Springs officer surprised by honor

MATT STEINER Updated: February 19, 2013 at 12:00 am • Published: February 19, 2013

Colorado Springs police Officer Justin Keown attended an award ceremony Tuesday morning dressed in his civilian clothes.

After all, the DUI enforcement officer wasn’t scheduled to start work until 6 p.m. went to the Gold Hill substation at 8:30 a.m. to watch one of his colleagues receive the Ken Jordan Award.

Keown walked away from the ceremony a bit surprised after being chosen the winner of the award — named after a CSPD officer who died after being shot at a DUI traffic stop in December 2006.

“Winning it was not even an expectation,” Keown told reporters, noting that Ken Jordan was a friend of his and also a “great man.”

Tuesday marked the third time the officer had been nominated for the award handed out for “Excellence in DUI Enforcement.” Keown joined six other nominees recognized at the event.

The others nominees were Officer Paul Engebretson of the Fort Carson Police Department, Spc. Spencer Rozell of Fort Carson Military Police, Officer Sheyna Marshall and Sgt. Bryan Widner with the Fountain police and Colorado State troopers Nicholas Hazlett and JJ Wolff.

Colorado Springs police patrol supervisor Sgt. Mary Walsh nominated Keown for the award.

Walsh said Keown’s desire to share his knowledge about DUI enforcement is what set him apart from the other nominees.

“He focuses on educating others as well as on the enforcement aspect of his job,” Walsh said of the 4-year DUI patrol veteran.

Keown has become a police training officer in the area of DUI enforcement and has spoken to several school groups on the subject.

“The sooner we can educate young people about the dangers of drugs and drinking, that has an effect later in life,” Walsh said. “Even if we effect just one person, that’s well worth the effort.”
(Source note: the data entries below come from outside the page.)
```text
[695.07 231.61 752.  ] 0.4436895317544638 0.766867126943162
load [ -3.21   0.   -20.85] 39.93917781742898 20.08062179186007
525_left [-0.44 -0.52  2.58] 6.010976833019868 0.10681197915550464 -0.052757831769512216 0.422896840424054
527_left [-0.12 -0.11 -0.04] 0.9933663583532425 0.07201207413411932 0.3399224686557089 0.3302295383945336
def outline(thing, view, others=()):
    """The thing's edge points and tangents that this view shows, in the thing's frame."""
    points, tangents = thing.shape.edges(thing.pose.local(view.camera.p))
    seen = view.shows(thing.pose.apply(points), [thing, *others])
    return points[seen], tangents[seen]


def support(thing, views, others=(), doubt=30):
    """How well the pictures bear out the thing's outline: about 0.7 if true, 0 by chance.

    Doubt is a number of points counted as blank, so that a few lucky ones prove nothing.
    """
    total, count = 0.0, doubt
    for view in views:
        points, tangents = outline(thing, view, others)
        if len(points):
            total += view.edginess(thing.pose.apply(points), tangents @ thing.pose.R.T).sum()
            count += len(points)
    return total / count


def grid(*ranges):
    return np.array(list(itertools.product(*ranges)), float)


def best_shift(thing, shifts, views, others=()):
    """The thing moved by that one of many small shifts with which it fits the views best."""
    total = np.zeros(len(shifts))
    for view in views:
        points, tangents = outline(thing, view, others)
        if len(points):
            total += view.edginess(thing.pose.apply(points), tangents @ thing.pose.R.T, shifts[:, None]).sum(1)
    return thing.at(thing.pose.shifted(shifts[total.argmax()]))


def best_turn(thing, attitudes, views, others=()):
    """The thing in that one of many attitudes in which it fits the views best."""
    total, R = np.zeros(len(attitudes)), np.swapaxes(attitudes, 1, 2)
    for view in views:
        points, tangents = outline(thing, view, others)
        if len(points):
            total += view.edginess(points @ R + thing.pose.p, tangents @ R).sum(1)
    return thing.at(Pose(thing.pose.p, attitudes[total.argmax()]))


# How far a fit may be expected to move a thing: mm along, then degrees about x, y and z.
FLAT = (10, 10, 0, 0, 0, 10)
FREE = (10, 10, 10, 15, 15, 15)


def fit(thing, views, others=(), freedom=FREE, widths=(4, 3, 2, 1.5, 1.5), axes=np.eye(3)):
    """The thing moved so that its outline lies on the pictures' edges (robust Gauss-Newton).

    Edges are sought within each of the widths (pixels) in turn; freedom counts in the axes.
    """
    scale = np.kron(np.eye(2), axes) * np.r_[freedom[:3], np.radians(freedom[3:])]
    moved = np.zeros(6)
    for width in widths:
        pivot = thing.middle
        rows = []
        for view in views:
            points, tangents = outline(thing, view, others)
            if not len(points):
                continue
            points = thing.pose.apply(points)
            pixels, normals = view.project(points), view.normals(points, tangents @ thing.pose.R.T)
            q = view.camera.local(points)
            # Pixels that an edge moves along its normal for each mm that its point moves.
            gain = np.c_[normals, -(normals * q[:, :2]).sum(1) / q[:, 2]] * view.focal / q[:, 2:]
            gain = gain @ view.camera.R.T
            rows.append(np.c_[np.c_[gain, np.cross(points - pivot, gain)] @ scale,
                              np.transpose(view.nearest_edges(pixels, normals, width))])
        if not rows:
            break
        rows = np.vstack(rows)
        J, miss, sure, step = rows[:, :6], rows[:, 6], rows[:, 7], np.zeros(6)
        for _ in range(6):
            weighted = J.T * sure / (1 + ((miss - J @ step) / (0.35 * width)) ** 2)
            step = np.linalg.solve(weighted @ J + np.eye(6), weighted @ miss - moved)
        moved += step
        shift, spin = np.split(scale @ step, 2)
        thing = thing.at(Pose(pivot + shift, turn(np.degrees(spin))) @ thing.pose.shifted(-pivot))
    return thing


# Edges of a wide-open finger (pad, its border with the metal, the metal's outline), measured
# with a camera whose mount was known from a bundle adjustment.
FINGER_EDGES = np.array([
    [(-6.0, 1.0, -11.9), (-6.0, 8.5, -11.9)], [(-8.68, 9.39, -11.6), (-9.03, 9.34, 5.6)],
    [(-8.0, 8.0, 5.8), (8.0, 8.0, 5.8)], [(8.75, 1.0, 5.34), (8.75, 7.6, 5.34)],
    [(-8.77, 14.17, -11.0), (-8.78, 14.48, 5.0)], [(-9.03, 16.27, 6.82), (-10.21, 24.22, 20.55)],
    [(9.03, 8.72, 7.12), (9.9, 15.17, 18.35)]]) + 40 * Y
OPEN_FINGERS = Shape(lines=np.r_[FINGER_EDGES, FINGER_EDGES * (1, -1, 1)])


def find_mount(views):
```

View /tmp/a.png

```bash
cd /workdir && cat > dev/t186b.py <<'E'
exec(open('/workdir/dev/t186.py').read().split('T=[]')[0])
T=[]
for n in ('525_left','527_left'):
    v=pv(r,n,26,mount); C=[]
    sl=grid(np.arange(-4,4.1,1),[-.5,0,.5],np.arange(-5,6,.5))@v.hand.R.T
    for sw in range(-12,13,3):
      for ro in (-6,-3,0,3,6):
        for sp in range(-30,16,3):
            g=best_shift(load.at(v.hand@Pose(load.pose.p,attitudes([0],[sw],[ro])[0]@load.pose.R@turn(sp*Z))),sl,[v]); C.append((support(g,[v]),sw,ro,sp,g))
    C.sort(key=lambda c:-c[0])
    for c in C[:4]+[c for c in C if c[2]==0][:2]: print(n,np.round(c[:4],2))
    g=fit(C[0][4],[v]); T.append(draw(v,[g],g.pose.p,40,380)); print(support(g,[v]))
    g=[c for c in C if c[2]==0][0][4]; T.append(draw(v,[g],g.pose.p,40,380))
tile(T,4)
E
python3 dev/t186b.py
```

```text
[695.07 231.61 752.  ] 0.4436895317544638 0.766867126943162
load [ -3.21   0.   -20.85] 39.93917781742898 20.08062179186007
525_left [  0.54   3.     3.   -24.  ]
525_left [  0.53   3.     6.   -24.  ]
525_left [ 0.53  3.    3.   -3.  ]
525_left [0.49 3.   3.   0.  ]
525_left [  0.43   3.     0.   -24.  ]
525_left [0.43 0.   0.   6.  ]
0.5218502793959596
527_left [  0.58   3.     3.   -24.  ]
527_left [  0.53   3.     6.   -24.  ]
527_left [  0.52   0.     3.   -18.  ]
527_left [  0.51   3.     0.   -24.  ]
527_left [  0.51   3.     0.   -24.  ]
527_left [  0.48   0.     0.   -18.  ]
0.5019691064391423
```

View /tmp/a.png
Keown said he “fell into” the role of DUI officer with the Colorado Springs department. He said he quickly developed a passion for that area of law enforcement and made 152 arrests in 2012.

“We prevent serious injury and deaths,” Keown said. “That is what drives me. I can help keep my family safe and help keep everybody’s family safe.”

Keown is the seventh recipient of the Ken Jordan Award first handed out at the end of 2006.

“I’m tickled pink,” he said with a smile. “It’s a true honor.”